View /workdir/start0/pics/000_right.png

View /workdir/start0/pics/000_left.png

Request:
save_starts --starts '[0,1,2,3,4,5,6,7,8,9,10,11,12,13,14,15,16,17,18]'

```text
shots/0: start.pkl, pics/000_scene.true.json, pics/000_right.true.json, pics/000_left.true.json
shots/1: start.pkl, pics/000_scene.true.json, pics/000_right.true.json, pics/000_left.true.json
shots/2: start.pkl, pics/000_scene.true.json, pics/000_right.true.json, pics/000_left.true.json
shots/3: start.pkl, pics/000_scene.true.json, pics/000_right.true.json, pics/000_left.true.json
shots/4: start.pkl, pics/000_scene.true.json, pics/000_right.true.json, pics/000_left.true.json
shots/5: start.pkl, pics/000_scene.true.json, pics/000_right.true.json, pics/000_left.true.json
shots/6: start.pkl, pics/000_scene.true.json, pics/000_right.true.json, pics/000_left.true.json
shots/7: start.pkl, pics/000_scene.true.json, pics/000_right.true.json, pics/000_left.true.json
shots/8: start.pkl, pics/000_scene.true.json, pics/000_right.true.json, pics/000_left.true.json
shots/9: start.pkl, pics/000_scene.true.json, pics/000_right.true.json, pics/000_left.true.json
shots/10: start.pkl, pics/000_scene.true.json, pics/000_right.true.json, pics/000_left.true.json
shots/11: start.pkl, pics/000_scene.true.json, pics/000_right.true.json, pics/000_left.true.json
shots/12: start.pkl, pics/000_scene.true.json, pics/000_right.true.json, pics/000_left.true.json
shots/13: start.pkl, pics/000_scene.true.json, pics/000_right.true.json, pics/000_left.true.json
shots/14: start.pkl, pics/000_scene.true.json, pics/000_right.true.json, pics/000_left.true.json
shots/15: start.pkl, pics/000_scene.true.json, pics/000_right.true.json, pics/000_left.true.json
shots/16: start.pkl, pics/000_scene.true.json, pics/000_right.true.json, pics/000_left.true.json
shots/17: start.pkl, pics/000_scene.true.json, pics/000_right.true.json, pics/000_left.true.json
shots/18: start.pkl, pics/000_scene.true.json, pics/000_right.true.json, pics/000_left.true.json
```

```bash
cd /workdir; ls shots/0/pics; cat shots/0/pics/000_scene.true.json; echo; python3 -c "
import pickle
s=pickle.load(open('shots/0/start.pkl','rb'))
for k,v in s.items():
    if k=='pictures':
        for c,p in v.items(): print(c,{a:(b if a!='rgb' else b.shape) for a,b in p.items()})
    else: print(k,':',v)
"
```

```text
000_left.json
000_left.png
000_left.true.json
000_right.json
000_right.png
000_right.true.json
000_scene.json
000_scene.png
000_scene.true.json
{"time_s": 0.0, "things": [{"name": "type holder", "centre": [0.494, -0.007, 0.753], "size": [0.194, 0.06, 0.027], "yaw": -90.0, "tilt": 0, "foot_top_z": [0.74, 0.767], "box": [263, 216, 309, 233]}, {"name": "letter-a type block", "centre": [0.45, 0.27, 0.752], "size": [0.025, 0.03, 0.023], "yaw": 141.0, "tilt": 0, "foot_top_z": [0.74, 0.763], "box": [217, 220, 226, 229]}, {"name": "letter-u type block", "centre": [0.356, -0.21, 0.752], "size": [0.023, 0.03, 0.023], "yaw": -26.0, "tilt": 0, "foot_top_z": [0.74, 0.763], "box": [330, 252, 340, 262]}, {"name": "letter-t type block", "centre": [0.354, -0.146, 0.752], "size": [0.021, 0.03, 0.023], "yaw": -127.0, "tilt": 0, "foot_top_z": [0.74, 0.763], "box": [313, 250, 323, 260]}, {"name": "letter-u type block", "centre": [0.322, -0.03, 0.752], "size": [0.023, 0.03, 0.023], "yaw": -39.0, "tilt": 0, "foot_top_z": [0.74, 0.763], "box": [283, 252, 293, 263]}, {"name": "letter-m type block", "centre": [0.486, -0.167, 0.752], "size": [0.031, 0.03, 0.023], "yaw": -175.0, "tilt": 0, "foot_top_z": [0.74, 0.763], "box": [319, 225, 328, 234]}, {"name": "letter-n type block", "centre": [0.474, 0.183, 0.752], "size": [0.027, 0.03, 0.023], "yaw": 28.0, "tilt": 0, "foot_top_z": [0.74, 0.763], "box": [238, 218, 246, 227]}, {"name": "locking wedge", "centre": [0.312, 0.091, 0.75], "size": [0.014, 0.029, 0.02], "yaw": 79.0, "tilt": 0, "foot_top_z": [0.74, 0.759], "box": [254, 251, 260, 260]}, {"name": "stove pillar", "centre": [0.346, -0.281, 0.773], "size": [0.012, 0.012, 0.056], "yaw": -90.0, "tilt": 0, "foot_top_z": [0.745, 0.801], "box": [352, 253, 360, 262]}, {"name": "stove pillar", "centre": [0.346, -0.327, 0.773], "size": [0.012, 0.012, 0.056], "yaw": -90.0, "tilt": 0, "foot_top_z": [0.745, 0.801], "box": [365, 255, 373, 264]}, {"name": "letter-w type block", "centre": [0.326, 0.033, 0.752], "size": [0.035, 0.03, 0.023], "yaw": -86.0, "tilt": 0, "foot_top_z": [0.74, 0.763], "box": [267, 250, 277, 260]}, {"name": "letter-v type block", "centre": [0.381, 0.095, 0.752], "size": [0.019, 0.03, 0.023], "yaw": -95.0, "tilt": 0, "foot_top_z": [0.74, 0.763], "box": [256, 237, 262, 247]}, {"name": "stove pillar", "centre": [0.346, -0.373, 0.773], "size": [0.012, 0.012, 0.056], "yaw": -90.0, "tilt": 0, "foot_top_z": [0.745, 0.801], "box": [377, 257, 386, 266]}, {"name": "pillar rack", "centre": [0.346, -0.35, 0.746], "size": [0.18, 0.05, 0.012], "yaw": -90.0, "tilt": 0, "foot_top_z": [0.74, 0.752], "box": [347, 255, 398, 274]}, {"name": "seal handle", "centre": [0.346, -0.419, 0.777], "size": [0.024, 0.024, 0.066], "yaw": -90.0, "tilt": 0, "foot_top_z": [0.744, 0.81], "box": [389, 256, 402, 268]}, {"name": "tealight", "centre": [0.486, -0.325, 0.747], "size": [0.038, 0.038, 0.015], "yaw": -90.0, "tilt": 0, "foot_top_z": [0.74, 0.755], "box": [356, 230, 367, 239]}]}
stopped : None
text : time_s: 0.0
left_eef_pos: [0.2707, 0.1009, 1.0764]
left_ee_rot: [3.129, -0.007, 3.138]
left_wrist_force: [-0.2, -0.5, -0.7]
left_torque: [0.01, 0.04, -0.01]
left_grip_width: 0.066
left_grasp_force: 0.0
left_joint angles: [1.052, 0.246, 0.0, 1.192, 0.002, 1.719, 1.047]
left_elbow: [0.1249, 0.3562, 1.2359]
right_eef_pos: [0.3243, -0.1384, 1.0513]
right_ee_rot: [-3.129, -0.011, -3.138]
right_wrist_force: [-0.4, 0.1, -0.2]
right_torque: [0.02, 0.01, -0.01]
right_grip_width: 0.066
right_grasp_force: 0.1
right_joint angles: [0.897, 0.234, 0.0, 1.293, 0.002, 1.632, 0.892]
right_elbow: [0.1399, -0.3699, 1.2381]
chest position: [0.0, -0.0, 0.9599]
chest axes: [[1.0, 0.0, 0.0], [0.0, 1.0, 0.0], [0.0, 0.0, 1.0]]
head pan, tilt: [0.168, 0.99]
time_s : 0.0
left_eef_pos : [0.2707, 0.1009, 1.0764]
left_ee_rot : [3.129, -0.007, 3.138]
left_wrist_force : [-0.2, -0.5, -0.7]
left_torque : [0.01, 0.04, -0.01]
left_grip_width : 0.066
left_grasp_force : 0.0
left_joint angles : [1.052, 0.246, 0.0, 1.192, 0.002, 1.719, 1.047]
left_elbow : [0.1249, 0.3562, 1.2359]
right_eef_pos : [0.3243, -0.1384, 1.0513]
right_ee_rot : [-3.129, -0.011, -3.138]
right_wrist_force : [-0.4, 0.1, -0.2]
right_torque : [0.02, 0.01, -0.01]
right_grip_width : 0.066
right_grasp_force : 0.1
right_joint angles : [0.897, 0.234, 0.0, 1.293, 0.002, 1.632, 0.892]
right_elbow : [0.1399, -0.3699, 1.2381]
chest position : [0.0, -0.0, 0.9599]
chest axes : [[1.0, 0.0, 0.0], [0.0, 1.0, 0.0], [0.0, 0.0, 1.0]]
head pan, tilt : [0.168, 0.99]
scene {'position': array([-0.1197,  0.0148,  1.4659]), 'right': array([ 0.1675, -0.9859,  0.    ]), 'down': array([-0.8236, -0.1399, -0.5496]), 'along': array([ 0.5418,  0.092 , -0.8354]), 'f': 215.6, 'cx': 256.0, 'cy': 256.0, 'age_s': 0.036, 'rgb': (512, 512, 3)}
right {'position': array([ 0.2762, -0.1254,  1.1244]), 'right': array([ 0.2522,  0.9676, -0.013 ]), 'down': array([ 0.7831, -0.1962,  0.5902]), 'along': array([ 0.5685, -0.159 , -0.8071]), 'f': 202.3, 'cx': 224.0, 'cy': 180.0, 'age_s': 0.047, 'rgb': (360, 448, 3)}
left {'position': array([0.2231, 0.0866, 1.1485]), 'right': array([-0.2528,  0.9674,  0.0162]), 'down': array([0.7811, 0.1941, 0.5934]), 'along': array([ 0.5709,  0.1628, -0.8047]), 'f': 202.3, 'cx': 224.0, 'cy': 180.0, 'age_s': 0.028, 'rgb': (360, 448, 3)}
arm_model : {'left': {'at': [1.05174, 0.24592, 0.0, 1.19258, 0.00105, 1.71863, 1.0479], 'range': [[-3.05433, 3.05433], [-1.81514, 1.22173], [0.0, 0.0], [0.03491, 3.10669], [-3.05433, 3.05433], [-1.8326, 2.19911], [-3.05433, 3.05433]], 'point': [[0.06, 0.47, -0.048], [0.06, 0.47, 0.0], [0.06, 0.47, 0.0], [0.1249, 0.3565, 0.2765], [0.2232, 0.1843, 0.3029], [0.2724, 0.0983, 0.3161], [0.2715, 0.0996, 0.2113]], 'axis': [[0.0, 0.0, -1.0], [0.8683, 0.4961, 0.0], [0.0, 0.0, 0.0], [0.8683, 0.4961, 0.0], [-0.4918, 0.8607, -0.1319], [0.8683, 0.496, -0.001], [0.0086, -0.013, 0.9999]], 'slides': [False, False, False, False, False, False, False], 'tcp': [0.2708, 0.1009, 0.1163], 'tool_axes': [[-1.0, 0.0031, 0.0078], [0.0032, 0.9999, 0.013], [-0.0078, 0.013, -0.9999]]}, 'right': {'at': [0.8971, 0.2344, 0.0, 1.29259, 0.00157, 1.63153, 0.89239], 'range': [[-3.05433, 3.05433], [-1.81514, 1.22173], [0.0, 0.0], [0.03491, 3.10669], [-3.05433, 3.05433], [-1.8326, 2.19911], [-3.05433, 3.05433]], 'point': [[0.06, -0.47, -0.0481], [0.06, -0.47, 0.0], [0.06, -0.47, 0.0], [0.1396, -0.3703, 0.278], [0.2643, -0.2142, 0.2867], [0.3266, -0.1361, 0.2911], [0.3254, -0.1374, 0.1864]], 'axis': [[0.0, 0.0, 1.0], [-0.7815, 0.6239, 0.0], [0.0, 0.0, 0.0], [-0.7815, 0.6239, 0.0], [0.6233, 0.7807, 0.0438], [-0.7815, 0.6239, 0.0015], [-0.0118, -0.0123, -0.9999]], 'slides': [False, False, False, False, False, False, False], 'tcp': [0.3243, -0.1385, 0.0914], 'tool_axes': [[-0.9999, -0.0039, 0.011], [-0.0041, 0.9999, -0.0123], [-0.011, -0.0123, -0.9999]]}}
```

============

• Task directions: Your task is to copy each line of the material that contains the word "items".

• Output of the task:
for k,v in s.items():
        for c,p in v.items(): print(c,{a:(b if a!='rgb' else b.shape) for a,b in p.items()})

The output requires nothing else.